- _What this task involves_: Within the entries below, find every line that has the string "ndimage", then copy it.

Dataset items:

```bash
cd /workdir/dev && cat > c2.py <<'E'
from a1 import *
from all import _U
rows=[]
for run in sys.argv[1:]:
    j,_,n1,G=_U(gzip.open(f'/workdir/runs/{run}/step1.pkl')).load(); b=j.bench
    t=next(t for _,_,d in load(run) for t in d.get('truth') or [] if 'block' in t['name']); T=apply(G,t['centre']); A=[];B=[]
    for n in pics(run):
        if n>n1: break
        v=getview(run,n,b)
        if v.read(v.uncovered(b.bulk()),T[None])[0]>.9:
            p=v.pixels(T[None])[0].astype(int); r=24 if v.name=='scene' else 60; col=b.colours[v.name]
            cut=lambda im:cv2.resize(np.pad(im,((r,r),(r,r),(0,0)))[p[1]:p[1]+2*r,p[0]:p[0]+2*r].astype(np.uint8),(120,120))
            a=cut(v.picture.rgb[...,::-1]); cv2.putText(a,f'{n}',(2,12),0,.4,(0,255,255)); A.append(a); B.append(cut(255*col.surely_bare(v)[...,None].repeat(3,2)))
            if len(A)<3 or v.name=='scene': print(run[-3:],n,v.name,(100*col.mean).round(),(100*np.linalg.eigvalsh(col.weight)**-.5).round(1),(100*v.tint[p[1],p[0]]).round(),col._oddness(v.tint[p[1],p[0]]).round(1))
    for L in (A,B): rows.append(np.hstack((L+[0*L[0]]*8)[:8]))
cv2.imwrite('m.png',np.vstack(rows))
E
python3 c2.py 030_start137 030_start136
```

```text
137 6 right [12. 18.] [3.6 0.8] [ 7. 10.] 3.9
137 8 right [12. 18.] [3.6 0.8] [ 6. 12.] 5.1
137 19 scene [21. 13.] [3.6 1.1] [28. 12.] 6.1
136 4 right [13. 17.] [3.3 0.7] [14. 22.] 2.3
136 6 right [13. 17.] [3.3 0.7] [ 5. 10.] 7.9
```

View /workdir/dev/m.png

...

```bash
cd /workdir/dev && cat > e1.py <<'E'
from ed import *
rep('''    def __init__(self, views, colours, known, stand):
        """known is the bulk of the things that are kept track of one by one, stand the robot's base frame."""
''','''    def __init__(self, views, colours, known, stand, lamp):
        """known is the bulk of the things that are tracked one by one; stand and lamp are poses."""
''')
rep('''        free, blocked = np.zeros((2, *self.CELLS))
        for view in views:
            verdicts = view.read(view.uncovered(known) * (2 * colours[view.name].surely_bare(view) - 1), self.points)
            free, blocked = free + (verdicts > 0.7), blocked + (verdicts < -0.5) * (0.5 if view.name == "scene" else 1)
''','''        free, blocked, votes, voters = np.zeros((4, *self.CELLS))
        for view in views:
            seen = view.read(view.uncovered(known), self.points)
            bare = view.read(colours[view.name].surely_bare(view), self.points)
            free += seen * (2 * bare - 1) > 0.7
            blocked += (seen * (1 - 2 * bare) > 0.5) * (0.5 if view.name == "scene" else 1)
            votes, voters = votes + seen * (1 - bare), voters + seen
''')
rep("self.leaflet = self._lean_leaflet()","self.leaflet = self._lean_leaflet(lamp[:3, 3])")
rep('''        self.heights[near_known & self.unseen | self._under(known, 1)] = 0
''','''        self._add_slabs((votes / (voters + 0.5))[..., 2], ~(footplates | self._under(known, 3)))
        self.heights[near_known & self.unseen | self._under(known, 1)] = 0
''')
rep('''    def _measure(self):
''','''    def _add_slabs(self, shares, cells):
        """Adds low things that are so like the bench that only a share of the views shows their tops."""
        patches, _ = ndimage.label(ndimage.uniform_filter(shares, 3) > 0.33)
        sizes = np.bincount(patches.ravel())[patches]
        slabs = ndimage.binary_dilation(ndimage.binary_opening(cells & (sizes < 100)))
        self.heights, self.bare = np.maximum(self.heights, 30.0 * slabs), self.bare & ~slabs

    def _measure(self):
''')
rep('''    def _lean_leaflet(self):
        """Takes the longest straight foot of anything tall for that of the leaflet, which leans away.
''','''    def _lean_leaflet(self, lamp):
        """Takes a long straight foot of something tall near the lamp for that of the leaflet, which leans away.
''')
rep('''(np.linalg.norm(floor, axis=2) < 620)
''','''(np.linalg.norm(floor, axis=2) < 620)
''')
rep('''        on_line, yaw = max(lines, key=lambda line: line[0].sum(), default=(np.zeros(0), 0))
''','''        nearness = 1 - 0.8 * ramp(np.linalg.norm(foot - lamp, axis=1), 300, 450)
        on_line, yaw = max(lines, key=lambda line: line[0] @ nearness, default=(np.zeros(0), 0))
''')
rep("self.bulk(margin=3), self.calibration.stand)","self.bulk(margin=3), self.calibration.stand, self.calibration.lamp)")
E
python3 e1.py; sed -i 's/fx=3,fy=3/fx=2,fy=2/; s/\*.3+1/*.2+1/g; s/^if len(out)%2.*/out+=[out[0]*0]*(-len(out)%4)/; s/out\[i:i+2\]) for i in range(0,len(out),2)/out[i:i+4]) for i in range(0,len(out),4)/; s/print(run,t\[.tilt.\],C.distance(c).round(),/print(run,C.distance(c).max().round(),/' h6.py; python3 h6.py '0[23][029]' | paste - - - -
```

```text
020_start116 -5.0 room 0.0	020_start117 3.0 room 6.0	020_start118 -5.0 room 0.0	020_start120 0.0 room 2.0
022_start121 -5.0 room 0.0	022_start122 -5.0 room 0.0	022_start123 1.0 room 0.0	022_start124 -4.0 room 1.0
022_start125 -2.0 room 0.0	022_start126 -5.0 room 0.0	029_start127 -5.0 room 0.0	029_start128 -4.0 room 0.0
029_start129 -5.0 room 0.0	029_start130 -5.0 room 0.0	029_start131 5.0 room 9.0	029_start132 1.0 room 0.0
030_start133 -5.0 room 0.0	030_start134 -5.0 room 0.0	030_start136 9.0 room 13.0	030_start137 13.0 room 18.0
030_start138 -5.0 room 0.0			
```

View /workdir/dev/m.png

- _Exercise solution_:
        patches, _ = ndimage.label(ndimage.uniform_filter(shares, 3) > 0.33)
        slabs = ndimage.binary_dilation(ndimage.binary_opening(cells & (sizes < 100)))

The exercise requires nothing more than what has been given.